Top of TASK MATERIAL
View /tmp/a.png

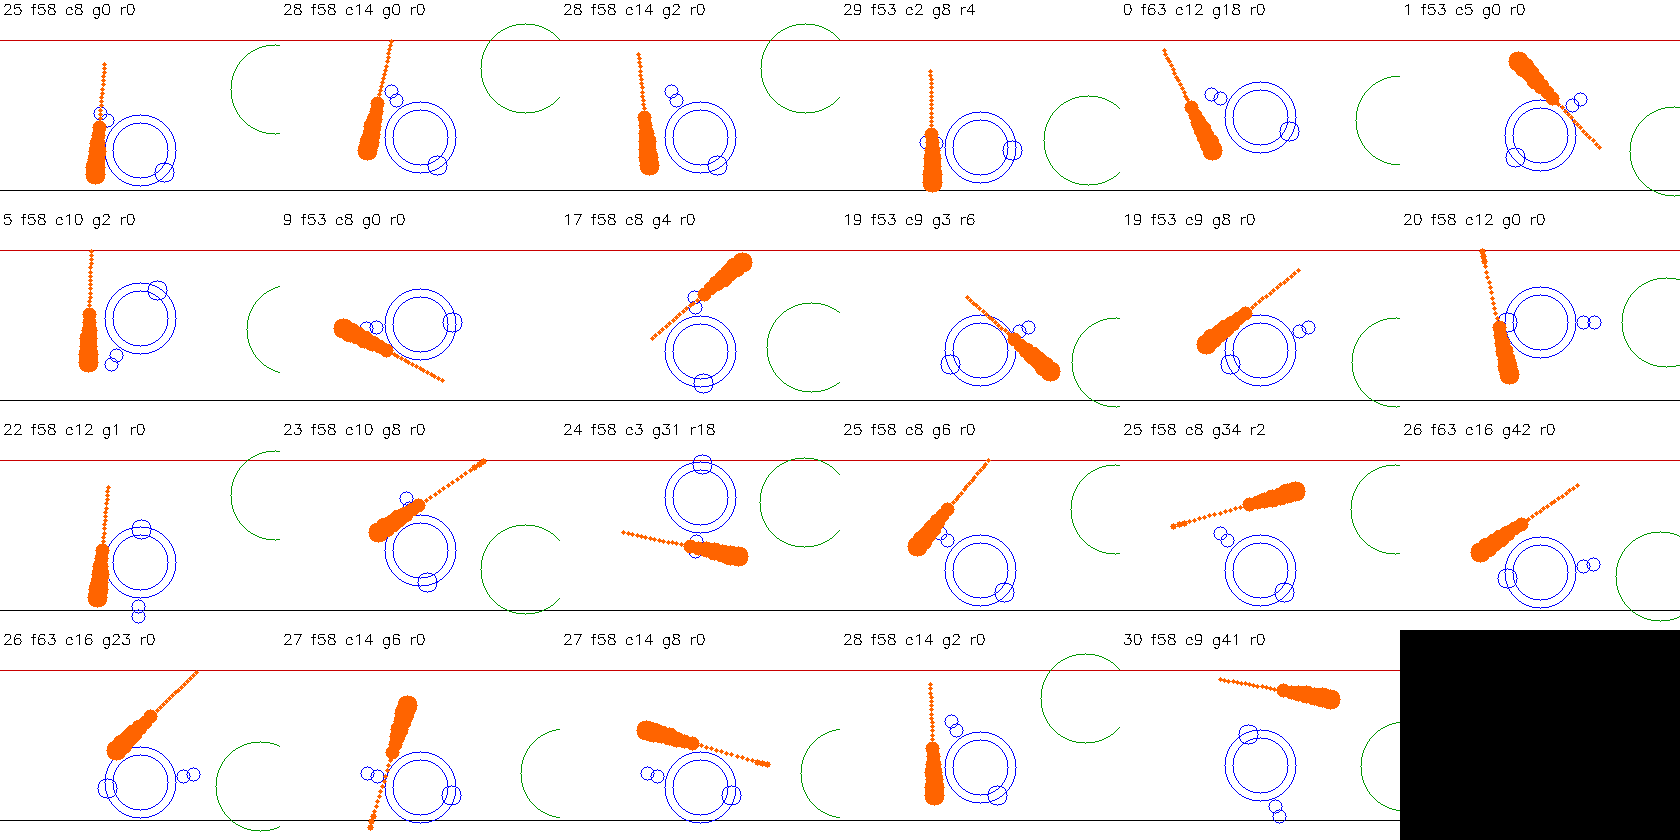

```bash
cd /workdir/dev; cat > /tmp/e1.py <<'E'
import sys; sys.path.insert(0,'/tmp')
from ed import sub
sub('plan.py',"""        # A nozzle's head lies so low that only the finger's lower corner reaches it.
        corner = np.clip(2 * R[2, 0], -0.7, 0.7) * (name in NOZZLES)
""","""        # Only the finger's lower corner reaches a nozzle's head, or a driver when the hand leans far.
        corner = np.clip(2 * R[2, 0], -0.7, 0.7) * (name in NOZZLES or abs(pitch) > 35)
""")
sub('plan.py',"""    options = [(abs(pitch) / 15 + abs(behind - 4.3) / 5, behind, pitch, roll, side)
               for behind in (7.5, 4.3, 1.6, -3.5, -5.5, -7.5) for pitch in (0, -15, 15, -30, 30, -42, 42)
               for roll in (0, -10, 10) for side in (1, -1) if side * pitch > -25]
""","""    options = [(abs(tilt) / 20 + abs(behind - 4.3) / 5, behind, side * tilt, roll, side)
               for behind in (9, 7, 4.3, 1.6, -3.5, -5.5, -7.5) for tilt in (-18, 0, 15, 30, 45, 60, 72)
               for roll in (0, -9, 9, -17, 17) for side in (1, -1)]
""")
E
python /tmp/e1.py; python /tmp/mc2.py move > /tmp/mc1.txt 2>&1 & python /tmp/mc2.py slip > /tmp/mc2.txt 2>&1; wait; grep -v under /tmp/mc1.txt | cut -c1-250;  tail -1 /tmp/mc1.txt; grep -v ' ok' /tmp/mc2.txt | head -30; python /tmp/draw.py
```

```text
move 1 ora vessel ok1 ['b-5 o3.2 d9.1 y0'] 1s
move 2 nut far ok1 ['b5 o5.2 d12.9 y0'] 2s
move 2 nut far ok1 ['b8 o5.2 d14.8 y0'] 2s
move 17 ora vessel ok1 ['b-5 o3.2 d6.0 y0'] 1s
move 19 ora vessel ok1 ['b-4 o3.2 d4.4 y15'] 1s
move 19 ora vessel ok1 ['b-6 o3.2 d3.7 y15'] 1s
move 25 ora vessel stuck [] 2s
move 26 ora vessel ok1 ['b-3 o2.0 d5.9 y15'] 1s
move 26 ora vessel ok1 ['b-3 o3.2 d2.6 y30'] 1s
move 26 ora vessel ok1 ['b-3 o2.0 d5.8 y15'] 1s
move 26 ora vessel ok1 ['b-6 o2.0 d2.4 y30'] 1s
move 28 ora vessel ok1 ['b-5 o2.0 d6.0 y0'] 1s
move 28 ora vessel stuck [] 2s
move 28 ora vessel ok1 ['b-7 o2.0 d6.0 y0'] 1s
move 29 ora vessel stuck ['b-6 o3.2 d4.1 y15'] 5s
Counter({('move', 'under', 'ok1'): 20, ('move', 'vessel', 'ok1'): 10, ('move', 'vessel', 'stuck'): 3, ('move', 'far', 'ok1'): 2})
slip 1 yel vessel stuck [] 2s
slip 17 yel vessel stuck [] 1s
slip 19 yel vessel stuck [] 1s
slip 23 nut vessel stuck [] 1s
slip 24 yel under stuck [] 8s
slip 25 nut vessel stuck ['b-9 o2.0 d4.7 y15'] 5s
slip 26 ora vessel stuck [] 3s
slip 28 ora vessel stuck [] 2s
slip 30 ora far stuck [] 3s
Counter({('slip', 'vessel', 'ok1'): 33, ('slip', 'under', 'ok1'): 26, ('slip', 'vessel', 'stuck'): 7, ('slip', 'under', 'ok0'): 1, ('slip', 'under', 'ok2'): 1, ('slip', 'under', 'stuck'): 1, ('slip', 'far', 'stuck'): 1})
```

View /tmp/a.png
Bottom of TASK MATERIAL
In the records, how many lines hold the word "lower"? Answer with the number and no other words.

2